Lukas schwankte zwischen Interesse und Ablehnung und dachte darüber nach. Ein Toter und eine Entführung. Nun, jedenfalls eine vermeintliche Entführung. Möglicherweise hatte diese Lena zuvor Drogen konsumiert. Doch kaum hatte Lukas diesen Gedanken zu Ende gebracht, schämte er sich auch schon dafür. Genau wegen solcher Vorurteile war die Beziehung zu seinem Bruder zerbrochen.

»Lukas?«, fragte Hannes.

»Ja?«

»Was hältst du von der Sache?«

»Hört sich nicht uninteressant an. Aber wie stellst du dir das vor, wie ich in dieses Heim reinkomme, um mich dort ein wenig umsehen zu können?«

 »Ich kenne einen Psychologen, er ist ein alter Freund von mir. Der könnte dich schnell dort unterbringen. Wenn ich ihm sage, dass du ganz dringend in dem Heim dort einen Platz brauchst, erledigt er das für mich. Du müsstest nur kurz mit ihm reden und ihm glaubhaft machen, dass du den Platz unbedingt brauchst.«

Lukas unterdrückte ein Seufzen. Wie sollte er einem Psychologen weiß machen, dass er ein Drogenproblem hatte. Ausgerechnet er, der nichts mehr verabscheute als Drogen.

»Also ich weiß nicht so recht«, sagte er unentschlossen.

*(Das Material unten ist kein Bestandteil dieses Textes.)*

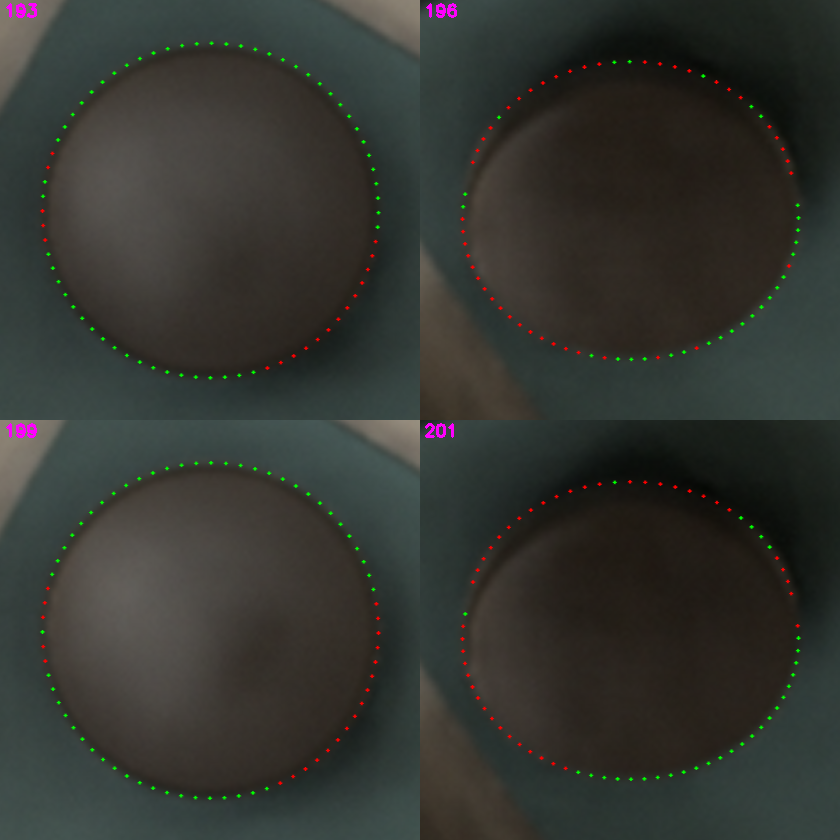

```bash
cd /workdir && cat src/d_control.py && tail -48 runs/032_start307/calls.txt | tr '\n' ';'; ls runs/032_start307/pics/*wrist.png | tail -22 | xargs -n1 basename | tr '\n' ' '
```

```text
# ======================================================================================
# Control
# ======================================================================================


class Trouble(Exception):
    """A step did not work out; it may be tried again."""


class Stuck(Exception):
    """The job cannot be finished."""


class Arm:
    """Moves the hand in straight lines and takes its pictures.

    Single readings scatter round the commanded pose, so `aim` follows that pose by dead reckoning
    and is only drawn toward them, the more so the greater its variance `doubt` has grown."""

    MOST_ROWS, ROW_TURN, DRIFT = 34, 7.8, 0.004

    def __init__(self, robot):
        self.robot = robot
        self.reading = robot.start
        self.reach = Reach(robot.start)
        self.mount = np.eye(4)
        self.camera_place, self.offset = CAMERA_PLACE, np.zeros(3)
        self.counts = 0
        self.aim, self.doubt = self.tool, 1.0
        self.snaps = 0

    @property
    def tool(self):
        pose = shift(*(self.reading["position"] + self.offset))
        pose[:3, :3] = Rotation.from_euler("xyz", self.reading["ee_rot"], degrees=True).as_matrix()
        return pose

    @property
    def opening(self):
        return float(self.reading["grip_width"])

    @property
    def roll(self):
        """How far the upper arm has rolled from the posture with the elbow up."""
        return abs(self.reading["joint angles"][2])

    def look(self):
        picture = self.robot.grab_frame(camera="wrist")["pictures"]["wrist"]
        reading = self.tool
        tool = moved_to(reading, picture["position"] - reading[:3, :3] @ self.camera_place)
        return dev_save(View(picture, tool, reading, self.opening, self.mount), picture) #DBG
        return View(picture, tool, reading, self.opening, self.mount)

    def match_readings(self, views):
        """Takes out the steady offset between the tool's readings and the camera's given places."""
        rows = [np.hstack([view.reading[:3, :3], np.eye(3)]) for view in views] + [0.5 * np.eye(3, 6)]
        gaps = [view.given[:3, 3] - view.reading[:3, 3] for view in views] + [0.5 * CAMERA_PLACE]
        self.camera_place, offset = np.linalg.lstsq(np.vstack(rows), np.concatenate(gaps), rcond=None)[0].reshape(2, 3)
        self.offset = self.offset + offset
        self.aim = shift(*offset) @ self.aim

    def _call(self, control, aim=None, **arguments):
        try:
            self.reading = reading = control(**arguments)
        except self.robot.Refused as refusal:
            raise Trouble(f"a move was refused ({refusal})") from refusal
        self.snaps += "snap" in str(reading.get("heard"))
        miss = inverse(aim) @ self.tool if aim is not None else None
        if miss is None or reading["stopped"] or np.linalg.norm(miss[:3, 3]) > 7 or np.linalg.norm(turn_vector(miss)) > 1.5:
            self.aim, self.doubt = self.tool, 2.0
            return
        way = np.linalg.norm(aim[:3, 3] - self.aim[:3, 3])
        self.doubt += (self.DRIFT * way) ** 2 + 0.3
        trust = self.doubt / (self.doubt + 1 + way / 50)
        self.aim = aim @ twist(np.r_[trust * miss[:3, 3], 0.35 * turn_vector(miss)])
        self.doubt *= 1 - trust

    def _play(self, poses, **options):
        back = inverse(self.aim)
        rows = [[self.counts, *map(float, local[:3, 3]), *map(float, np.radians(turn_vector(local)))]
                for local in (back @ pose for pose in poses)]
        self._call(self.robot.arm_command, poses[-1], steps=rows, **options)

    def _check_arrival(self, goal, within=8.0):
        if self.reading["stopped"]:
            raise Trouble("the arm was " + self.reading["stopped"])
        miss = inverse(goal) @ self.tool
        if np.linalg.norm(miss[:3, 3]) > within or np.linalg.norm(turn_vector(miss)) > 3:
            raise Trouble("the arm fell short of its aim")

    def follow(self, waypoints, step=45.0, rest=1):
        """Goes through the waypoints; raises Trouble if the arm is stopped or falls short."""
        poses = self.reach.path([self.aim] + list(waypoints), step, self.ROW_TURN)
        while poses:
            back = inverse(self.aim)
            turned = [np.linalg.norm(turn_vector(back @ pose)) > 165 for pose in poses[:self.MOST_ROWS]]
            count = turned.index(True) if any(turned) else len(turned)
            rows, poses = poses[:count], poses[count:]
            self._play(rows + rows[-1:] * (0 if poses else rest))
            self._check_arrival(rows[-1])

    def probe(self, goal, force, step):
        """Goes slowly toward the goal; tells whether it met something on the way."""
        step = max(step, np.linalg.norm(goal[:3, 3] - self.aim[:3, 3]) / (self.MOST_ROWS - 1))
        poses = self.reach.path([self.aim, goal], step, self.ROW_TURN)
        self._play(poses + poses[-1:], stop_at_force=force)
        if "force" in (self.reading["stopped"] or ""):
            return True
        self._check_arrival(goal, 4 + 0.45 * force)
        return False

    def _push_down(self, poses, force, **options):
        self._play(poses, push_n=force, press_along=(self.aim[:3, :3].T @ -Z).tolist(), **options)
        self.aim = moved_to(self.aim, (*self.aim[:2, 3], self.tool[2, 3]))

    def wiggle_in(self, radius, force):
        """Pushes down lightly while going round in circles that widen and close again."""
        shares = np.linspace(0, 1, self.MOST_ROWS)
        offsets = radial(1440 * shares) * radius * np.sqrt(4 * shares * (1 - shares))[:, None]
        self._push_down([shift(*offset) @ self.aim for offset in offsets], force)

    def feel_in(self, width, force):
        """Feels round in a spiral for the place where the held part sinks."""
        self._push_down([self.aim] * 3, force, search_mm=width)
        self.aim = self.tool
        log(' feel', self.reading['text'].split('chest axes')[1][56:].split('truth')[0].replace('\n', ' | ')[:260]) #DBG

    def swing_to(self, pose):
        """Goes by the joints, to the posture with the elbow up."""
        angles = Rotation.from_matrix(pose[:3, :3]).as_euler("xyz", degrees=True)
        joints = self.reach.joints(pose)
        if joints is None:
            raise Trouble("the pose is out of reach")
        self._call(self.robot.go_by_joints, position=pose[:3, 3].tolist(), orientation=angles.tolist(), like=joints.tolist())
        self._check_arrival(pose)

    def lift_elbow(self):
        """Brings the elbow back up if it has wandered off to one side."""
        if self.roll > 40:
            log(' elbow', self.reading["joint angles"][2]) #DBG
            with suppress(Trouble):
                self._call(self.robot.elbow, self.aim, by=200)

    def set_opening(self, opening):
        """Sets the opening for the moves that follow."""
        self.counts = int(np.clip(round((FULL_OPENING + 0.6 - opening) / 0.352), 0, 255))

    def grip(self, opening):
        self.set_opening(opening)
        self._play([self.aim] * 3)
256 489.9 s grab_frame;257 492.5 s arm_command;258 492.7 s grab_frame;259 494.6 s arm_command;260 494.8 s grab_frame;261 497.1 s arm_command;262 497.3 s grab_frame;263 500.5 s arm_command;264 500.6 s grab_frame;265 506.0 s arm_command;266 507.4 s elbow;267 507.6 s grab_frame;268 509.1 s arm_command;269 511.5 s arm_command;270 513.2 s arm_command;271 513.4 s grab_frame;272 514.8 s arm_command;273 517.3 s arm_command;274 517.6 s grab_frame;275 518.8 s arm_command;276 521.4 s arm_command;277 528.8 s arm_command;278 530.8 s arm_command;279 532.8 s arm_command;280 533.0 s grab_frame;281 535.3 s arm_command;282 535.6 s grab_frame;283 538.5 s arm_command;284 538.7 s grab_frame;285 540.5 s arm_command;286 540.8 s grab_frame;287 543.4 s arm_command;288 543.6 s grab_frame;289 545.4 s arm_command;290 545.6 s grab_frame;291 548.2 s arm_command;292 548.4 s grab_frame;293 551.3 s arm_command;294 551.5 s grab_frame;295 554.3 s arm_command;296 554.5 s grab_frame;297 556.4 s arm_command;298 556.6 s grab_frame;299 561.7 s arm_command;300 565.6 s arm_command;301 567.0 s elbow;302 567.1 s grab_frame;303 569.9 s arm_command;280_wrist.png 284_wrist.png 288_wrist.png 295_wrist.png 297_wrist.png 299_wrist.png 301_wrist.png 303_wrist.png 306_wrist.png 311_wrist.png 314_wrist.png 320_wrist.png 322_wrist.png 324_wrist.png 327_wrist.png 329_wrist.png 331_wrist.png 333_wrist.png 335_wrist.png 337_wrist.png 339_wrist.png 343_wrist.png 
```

»Du musst dich ja nicht sofort entscheiden«, erwiderte Hannes. »Du kannst gerne eine Nacht drüber schlafen und mir dann Bescheid geben. Aber mehr Zeit haben wir nicht, fürchte ich.«

Lukas dachte über den Vorschlag nach, was ihm mit dem Alkohol im Kopf schwerfiel. »Ja, ich schlafe drüber und melde mich morgen.«

»Gut. Bis morgen.«

Hannes Warth legte auf und ließ Lukas mit einem Gefühl zurück, das er schon eine Weile nicht mehr verspürt hatte. Da war dieses Kribbeln in seinem Bauch, diese leichte Erregung, die ihn immer dann befiel, wenn er eine gute Story witterte. Allerdings wusste er noch nicht, ob er sich tatsächlich darauf einlassen sollte.